18. While this 2D pattern shape is shown on the screen, select the
File-Data File Output-DXF Output command. When the output options dialog box is
displayed, change the output to "2D View Output", which will output
the current 2D view on the screen to a DXF file.
This whole process took less than 1/2 hour to complete.
Note 1. I did not talk
about massaging or fairing the input data, since I did not know enough about the
accuracy of the input data or how to correct it. Also, even if the input data is accurate, it may not represent
the shape that you want to unwrap. If
the input data is affected by damage or other influences, you may want to use
your judgment in modifying the shape of the input data. Fairing or smoothing can be done in one or
two places.
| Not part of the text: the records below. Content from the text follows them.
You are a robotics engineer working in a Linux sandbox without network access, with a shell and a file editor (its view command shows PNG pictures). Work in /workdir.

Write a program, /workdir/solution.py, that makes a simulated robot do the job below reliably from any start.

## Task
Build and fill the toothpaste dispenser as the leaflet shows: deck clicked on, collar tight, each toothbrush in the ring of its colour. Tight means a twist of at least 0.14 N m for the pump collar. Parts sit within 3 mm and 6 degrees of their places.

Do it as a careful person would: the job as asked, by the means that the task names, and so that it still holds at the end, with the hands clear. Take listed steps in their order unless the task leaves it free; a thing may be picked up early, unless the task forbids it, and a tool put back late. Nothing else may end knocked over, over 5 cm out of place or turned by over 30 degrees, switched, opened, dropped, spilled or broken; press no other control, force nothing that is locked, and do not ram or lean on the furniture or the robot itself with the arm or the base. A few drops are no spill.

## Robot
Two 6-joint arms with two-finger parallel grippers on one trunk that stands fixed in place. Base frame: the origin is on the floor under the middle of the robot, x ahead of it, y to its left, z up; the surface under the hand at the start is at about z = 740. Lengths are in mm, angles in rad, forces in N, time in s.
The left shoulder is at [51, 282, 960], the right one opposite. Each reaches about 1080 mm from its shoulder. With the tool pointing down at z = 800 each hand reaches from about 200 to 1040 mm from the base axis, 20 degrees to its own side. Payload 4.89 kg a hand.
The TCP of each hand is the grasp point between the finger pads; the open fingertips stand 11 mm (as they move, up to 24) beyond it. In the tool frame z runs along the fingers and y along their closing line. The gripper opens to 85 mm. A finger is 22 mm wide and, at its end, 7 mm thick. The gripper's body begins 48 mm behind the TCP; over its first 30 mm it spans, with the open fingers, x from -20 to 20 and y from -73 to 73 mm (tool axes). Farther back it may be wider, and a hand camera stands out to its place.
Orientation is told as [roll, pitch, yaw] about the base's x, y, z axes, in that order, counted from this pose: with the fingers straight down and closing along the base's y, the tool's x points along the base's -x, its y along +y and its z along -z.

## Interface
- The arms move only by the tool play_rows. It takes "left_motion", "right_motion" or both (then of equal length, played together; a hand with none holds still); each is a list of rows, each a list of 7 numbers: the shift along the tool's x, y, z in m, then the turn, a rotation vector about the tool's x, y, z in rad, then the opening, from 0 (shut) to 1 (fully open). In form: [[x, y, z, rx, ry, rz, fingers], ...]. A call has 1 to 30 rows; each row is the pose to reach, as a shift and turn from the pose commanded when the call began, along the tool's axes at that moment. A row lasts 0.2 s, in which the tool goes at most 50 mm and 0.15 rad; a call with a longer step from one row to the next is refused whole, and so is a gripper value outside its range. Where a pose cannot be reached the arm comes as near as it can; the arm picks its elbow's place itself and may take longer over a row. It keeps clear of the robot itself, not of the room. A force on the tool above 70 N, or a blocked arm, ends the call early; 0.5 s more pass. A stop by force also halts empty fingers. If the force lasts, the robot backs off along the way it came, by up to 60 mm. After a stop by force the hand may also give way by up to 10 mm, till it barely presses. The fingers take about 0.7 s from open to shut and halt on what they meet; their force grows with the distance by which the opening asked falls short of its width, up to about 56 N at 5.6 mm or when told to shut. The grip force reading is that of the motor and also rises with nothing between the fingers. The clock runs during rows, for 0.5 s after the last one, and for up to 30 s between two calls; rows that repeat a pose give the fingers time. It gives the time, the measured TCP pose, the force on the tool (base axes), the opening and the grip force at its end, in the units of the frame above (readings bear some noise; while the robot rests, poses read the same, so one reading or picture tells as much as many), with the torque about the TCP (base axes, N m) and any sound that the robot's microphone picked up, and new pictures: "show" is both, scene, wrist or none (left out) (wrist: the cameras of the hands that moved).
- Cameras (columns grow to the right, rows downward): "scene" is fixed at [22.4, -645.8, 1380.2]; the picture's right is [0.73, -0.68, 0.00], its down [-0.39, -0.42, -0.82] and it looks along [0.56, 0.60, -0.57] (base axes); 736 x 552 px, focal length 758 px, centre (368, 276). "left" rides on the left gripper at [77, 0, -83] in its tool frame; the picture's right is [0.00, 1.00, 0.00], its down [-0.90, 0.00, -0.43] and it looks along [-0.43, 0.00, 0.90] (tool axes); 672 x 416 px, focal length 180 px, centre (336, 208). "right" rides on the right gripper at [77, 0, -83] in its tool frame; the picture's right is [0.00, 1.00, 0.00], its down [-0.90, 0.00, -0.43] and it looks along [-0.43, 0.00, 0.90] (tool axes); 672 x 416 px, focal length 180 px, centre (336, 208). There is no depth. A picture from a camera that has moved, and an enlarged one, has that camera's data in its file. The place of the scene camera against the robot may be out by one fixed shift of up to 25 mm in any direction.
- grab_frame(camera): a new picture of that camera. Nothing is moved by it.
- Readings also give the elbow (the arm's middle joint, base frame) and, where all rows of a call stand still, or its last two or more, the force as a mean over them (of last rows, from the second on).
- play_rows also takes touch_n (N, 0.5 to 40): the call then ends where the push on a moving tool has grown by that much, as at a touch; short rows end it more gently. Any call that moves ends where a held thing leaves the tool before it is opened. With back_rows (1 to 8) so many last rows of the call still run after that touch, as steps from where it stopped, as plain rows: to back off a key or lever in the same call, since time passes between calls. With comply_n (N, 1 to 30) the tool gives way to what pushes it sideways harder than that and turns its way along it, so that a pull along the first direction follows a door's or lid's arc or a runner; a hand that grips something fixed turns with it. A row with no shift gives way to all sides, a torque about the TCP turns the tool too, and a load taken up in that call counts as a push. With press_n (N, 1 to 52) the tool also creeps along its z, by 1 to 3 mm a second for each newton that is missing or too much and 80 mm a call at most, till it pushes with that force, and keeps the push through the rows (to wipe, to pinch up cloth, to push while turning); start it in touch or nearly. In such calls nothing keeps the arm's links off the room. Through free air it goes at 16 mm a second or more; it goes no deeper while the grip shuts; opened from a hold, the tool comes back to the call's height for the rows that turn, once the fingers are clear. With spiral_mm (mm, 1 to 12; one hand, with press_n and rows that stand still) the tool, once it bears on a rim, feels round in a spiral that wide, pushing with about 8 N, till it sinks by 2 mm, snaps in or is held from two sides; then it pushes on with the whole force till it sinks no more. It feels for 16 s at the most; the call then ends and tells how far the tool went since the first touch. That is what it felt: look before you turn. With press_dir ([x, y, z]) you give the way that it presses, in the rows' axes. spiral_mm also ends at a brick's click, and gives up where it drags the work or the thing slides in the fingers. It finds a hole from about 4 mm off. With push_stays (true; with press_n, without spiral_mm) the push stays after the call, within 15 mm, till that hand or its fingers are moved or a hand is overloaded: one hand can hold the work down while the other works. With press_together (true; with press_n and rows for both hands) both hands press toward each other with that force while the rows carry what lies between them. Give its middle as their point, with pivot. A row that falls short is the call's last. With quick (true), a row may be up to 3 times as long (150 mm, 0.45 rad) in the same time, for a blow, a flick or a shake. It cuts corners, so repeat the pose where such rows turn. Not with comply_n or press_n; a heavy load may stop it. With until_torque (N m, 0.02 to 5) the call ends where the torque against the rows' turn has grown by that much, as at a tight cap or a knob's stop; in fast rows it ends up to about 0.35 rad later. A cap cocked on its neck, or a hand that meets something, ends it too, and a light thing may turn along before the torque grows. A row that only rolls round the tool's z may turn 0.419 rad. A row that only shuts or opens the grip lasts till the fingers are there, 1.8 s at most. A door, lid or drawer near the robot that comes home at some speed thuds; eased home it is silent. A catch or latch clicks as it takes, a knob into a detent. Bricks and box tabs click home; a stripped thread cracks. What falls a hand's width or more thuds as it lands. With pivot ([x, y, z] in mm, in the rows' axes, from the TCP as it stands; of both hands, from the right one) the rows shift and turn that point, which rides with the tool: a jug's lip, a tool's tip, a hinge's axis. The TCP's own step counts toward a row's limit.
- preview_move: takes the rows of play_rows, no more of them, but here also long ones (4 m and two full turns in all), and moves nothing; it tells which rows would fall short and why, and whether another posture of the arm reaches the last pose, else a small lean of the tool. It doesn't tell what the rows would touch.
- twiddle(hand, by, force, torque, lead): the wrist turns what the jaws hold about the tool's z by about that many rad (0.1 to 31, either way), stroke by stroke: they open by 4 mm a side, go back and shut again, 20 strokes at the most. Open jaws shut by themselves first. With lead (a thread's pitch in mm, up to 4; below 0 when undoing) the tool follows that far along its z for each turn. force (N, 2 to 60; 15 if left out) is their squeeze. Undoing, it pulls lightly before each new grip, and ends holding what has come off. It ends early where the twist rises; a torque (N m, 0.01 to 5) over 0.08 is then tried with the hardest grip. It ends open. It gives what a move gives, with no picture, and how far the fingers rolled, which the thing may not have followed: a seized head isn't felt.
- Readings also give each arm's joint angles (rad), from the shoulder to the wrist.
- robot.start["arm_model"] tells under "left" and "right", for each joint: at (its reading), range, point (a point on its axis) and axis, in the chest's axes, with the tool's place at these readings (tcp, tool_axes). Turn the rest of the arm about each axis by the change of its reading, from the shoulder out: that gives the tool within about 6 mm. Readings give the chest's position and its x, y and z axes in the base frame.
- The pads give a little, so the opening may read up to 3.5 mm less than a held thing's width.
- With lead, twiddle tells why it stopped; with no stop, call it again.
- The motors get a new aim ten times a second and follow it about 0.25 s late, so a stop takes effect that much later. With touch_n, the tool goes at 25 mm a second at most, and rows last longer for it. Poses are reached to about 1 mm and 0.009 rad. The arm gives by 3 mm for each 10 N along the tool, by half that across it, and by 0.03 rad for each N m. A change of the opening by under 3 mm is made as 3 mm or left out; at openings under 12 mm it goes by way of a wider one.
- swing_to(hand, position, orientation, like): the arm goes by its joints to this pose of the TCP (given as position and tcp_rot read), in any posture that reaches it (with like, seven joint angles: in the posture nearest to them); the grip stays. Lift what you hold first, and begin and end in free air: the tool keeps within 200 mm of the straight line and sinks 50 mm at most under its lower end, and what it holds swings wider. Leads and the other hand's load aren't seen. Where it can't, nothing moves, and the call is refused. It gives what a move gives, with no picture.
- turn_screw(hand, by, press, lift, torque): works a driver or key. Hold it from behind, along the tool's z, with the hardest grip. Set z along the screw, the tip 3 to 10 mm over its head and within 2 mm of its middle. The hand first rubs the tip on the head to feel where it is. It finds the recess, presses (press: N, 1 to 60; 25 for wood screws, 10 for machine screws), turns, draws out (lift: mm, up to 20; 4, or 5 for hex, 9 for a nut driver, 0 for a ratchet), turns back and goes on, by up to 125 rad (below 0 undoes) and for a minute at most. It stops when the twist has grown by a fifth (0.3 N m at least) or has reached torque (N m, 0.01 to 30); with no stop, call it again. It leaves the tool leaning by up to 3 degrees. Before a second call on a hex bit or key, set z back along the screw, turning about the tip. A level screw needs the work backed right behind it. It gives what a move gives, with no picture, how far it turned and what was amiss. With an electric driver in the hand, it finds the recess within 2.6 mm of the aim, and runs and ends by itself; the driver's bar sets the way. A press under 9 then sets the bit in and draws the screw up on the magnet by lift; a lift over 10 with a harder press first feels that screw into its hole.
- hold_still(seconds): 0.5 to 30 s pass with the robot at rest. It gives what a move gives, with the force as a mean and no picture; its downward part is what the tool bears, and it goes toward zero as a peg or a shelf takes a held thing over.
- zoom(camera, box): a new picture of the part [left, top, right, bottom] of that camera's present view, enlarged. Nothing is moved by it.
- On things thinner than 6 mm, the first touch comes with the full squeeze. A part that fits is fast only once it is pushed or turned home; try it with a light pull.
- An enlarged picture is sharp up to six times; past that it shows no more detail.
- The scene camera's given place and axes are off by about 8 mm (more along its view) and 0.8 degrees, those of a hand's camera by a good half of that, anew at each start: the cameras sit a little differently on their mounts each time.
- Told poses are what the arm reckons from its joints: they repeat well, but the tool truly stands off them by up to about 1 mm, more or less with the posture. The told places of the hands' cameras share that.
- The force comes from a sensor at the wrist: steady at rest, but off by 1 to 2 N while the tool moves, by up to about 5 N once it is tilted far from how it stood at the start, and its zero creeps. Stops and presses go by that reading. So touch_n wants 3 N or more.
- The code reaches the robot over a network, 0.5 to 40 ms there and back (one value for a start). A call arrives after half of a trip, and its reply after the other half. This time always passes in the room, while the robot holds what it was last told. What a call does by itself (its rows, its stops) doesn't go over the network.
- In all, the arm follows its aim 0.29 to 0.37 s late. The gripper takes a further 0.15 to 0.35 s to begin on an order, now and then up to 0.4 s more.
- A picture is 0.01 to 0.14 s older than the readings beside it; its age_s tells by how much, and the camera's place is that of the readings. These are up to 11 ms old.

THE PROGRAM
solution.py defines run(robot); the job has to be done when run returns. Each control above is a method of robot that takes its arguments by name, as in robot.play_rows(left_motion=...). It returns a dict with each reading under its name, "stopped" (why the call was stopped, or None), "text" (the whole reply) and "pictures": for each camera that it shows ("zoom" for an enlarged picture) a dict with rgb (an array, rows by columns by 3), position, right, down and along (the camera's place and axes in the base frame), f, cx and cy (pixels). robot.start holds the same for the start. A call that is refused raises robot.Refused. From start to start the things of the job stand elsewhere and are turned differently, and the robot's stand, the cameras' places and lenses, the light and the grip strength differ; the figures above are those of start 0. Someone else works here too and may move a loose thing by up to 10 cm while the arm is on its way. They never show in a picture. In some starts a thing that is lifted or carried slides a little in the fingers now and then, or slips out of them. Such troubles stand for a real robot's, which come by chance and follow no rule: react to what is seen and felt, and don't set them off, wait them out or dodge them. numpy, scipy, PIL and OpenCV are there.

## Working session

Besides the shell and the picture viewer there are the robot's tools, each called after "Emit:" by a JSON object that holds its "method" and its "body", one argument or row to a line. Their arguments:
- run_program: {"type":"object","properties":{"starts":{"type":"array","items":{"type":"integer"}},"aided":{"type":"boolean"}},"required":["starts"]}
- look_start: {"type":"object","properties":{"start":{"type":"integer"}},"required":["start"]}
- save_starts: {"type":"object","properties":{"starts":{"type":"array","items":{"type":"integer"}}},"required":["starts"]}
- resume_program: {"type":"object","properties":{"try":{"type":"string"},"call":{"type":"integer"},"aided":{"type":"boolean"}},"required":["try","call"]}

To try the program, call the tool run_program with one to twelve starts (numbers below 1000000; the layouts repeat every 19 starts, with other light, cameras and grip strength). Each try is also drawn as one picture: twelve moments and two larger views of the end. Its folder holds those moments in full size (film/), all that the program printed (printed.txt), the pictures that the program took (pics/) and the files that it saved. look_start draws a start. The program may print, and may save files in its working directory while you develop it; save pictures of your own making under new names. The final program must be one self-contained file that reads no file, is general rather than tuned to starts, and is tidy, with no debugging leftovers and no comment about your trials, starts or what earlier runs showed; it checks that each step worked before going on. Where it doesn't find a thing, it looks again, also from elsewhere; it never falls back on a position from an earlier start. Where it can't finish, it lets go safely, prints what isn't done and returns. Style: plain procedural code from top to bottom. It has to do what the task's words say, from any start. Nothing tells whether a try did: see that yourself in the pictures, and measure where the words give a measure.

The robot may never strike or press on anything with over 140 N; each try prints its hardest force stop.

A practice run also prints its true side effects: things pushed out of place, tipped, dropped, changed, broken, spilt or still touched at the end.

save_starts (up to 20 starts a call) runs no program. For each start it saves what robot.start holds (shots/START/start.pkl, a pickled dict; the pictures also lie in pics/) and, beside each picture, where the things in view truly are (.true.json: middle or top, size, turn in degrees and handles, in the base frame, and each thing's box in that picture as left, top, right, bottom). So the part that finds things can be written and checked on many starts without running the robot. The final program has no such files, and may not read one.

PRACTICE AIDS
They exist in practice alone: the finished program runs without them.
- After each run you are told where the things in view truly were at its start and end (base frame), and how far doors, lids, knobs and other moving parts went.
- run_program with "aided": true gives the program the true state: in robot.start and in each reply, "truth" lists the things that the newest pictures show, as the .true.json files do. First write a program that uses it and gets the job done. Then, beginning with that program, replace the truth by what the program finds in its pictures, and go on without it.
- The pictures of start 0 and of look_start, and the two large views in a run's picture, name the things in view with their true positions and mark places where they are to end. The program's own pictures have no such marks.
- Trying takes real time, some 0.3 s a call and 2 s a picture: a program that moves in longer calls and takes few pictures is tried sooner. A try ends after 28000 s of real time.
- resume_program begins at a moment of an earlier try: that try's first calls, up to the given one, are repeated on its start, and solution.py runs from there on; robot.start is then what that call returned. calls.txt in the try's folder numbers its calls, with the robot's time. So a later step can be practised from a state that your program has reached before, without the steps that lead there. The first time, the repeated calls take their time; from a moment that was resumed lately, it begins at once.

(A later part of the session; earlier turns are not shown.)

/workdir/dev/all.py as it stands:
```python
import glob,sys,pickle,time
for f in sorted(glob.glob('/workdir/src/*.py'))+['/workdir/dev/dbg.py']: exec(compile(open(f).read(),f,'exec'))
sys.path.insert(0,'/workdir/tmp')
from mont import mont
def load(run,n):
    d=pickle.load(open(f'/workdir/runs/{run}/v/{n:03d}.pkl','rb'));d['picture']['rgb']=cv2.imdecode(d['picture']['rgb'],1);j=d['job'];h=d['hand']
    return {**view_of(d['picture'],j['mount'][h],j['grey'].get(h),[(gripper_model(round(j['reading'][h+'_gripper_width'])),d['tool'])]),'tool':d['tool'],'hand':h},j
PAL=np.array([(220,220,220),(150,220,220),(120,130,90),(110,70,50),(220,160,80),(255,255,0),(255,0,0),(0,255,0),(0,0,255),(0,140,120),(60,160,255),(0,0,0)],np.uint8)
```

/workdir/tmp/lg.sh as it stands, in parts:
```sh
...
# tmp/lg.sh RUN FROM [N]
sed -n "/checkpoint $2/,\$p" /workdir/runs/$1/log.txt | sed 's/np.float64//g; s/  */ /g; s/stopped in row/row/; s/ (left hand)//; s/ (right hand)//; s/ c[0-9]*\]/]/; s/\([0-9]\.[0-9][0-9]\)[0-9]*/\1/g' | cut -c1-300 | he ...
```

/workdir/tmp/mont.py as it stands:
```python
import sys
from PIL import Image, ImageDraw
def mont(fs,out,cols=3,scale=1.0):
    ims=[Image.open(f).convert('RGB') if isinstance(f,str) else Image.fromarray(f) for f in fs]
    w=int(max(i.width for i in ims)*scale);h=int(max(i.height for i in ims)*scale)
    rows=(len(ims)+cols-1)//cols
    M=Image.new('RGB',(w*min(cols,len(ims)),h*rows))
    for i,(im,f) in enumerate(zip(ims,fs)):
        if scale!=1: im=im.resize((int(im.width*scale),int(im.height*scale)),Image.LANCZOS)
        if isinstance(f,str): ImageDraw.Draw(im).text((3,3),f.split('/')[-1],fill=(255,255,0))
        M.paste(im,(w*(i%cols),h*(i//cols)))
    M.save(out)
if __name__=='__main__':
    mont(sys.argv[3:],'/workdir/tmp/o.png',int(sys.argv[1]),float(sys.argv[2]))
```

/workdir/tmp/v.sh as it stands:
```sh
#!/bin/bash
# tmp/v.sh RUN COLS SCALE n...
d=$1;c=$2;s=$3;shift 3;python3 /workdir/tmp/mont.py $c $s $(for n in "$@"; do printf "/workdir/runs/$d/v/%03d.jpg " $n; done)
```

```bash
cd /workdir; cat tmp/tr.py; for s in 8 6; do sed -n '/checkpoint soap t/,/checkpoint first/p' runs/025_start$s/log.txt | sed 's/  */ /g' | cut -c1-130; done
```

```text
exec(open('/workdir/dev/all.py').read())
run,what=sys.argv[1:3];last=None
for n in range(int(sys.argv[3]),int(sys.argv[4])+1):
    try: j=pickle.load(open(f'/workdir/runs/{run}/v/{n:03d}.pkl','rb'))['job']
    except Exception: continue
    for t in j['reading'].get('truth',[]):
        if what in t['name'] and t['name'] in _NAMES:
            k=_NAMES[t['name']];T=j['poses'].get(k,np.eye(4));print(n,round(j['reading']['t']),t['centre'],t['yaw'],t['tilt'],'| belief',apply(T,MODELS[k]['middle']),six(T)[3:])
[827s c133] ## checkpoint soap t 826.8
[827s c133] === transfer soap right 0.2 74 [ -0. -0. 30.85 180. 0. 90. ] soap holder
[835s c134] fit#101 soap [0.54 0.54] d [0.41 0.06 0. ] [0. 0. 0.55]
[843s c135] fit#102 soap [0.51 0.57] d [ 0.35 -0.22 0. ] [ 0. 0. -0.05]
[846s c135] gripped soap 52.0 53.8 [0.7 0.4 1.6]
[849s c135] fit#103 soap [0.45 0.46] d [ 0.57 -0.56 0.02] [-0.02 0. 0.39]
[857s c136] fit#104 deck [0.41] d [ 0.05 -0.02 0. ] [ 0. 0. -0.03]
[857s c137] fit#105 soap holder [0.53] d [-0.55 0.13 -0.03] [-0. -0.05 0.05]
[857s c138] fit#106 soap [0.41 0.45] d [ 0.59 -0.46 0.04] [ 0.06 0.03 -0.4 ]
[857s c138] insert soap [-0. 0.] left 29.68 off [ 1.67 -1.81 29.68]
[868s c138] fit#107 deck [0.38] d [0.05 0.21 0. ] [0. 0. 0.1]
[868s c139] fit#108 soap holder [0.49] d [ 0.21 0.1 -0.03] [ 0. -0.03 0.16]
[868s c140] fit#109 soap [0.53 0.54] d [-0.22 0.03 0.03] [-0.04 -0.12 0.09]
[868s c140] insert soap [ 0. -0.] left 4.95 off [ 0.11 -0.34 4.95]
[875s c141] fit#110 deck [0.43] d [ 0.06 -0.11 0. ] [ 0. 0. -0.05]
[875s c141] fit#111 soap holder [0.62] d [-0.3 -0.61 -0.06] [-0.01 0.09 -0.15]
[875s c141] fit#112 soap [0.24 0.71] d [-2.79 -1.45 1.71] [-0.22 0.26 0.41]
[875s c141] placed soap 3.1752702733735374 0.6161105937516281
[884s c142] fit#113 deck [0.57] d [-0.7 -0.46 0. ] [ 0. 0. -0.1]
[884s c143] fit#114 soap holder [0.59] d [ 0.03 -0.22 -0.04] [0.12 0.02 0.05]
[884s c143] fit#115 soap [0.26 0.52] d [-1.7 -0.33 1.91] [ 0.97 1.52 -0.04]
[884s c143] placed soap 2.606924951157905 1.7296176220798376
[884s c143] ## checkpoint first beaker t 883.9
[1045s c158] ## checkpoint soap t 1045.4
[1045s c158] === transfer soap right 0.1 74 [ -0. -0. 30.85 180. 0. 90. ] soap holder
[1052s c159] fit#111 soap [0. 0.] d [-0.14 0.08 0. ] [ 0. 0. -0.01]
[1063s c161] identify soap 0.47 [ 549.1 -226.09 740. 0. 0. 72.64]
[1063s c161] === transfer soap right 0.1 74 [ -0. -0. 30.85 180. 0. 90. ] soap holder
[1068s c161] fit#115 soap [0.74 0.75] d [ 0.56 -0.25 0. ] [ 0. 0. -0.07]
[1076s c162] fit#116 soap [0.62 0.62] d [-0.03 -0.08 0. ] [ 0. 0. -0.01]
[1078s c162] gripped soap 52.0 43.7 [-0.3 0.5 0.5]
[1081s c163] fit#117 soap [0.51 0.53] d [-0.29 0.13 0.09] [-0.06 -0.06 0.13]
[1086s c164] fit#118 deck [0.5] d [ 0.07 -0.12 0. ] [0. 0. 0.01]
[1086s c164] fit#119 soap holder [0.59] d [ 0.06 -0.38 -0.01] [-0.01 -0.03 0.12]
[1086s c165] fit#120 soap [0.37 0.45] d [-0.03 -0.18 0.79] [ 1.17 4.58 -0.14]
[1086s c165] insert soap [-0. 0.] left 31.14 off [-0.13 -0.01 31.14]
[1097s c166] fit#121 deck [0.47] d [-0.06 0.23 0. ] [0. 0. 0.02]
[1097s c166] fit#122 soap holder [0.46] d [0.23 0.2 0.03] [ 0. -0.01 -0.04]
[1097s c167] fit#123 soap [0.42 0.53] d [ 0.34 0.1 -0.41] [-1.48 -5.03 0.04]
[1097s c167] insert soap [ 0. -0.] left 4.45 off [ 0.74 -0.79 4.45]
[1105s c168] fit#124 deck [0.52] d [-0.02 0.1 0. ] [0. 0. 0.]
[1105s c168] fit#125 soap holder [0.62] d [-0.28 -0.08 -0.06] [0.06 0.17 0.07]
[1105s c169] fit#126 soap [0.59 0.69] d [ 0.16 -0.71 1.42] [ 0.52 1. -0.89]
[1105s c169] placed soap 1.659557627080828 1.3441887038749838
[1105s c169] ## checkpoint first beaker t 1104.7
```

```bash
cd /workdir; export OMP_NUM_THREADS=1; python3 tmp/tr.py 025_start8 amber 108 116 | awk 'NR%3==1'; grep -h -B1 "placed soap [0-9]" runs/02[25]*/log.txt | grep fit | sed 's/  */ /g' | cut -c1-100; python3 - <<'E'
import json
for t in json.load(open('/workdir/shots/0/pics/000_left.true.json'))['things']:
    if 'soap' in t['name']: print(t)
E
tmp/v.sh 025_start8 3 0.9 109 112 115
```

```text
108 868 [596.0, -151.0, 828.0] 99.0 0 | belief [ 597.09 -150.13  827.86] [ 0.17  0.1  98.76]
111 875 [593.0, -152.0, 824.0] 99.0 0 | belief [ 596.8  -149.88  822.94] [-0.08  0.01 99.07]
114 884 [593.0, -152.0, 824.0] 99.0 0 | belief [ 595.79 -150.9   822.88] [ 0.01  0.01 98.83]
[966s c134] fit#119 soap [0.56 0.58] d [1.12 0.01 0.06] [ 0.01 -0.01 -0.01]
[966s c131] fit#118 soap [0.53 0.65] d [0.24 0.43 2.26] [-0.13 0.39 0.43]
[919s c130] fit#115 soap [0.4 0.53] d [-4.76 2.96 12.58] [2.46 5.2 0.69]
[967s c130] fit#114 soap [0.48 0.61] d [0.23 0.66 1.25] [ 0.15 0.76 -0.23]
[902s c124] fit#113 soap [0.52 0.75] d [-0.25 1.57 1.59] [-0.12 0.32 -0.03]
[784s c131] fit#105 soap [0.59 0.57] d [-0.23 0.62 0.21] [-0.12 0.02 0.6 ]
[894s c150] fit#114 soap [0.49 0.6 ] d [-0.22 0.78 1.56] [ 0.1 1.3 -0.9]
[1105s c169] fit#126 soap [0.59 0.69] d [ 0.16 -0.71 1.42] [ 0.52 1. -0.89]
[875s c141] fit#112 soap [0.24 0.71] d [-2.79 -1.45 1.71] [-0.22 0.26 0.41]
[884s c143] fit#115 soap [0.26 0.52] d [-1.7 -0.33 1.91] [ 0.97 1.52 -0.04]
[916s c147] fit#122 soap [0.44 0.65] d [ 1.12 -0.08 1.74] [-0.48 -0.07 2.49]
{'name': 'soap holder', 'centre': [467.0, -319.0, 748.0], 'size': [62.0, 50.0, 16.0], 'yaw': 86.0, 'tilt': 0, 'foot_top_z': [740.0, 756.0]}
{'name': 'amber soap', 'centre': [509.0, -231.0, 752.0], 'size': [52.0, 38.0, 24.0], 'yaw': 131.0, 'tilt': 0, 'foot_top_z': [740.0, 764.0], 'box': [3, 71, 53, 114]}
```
First, you can use the
CurveFit and ReFit Curve commands to reduce and smooth the input
polylines. Then you can use the K-curve
fairing tools to provide further curvature fairing. All of this can be done before you fit the surface to the blue
section curves. The other place that
you can do fairing or smoothing is after the surface has been lofted. You can view the Gaussian curvature of the
surface or display the K-curves of the surface rows and cols and use the
program's fine-tune Move% command to perform detailed fairing. Keep in mind, however, what accuracy you are
trying to achieve.
Note 2. When you digitize objects, you may want to
over-digitize the object to create a nice "rectangular" pattern of
section shapes that you can skin or loft.
(This makes the skin/loft command work very nicely.) Then you can digitize the details separately
to use for the trim surface cutout shapes.